This section is from the book "Building Construction", by R. Scott Burn. Also available from Amazon: Building Construction.

As the breaking weight of a beam at the centre is double that when distributed over its whole surface, and as we have in a special diagram illustrated how the pressure on. a beam decreases as the weight from the centre increases, the depth of beams in practice may be made to decrease from the centre to the ends ; the line, where this is adopted, of the upper edge of beam being a parabolic curve, a good proportion being for the ends, two-thirds of the depth of the middle. But as in buildings beams are generally made to carry materials above them, they are formed of equal depth throughout; but the breadth of the beam may be reduced where circumstances will admit of it, the ends being one-half the breadth of the middle, the outline assuming the form of a parabolic curve, which gives to the breadth of the bottom flange a direct proportion to the strength of the beam at any point.
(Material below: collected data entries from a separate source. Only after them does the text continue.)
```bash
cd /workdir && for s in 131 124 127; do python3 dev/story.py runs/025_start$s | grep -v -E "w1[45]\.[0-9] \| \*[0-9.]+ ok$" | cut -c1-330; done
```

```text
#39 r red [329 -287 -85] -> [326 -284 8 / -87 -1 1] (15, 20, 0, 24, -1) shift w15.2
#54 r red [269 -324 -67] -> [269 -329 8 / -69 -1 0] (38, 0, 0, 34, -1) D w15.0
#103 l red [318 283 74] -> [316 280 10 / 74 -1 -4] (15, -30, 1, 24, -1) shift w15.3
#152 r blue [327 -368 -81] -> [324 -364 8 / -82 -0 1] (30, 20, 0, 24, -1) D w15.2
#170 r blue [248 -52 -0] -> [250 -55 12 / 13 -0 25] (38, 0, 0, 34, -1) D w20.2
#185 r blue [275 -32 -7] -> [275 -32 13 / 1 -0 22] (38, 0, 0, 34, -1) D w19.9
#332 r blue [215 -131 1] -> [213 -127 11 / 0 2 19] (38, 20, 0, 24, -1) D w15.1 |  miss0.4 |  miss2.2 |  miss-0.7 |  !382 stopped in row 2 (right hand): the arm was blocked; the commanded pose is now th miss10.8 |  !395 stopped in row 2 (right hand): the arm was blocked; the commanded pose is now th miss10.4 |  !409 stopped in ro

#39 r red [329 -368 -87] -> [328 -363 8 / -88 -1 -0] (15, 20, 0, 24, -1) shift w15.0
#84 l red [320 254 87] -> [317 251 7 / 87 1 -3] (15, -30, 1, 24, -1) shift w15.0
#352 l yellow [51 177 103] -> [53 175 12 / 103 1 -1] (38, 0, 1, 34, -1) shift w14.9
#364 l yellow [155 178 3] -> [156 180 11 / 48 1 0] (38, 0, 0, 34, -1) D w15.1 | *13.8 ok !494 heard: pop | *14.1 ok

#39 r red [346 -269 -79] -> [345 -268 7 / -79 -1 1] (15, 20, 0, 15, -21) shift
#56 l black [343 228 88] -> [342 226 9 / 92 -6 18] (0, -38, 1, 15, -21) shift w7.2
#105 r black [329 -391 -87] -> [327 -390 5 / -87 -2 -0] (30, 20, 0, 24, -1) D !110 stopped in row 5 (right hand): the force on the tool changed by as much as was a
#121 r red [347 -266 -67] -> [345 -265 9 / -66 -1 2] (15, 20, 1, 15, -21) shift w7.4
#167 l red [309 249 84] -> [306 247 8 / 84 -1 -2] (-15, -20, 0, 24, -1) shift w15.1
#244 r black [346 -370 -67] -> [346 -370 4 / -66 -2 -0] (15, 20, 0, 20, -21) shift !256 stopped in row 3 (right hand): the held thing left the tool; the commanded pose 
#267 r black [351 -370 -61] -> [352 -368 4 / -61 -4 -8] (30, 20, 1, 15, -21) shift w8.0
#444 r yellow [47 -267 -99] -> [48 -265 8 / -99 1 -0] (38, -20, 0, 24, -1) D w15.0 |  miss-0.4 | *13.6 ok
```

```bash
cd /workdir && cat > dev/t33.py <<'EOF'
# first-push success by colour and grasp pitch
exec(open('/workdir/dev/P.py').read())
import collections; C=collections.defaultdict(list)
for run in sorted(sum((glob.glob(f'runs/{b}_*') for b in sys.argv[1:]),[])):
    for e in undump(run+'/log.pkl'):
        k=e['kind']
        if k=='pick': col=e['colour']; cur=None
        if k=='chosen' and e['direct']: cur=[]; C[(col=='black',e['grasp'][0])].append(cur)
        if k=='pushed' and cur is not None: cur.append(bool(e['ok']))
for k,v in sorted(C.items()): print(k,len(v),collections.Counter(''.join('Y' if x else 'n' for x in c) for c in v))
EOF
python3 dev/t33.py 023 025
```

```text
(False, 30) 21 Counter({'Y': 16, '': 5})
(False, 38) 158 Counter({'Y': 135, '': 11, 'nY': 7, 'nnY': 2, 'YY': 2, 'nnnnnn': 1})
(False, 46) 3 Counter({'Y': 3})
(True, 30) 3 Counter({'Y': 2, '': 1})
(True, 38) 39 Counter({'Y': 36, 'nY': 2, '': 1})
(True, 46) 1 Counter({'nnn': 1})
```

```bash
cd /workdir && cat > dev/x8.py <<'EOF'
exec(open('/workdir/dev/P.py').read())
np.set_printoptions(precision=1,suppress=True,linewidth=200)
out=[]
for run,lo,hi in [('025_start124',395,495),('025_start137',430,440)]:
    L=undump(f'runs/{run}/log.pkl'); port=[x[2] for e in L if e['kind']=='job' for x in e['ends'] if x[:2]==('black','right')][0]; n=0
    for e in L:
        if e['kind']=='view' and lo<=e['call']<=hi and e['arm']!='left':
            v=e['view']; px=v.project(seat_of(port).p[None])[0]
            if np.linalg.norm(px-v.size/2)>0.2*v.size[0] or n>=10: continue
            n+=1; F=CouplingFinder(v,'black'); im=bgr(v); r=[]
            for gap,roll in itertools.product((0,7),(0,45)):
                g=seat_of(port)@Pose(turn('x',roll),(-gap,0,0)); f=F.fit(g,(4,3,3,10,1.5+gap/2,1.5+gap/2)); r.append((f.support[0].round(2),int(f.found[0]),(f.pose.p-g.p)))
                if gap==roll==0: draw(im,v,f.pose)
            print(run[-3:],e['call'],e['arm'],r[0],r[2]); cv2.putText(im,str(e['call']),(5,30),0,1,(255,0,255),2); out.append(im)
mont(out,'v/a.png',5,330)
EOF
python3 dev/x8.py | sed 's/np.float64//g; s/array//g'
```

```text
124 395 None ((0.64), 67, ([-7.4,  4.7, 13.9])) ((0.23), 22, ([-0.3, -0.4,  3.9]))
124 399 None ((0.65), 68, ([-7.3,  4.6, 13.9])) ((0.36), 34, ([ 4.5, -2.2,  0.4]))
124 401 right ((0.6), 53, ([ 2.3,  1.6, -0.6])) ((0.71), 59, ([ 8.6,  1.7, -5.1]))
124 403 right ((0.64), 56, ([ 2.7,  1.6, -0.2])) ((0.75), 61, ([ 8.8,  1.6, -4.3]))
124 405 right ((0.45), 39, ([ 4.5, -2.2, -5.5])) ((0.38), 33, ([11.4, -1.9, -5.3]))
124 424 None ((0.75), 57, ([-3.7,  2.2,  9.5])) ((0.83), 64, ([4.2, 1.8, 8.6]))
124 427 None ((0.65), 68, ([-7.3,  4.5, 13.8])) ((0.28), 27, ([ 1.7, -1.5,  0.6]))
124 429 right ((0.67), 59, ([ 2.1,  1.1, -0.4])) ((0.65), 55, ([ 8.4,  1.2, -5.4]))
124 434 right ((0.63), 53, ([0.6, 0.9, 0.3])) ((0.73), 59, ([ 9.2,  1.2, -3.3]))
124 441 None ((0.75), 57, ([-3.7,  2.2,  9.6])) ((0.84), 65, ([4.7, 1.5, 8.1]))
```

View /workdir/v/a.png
The thickness of the web of beams is about equal to that of the bottom flange, practically a little less at the point where it joins the latter, which it is made to do with a slight curve; the web, however, is not uniformly thick, but tapers as it approaches the upper flange, at the junction of which it is a trifle less in thickness than that of the latter, and to which also the junction is made by slight curves at the sides. Such is the improved arrrangements in the form of beams, that a saving of nearly one-third in the material is effected as compared with the old forms.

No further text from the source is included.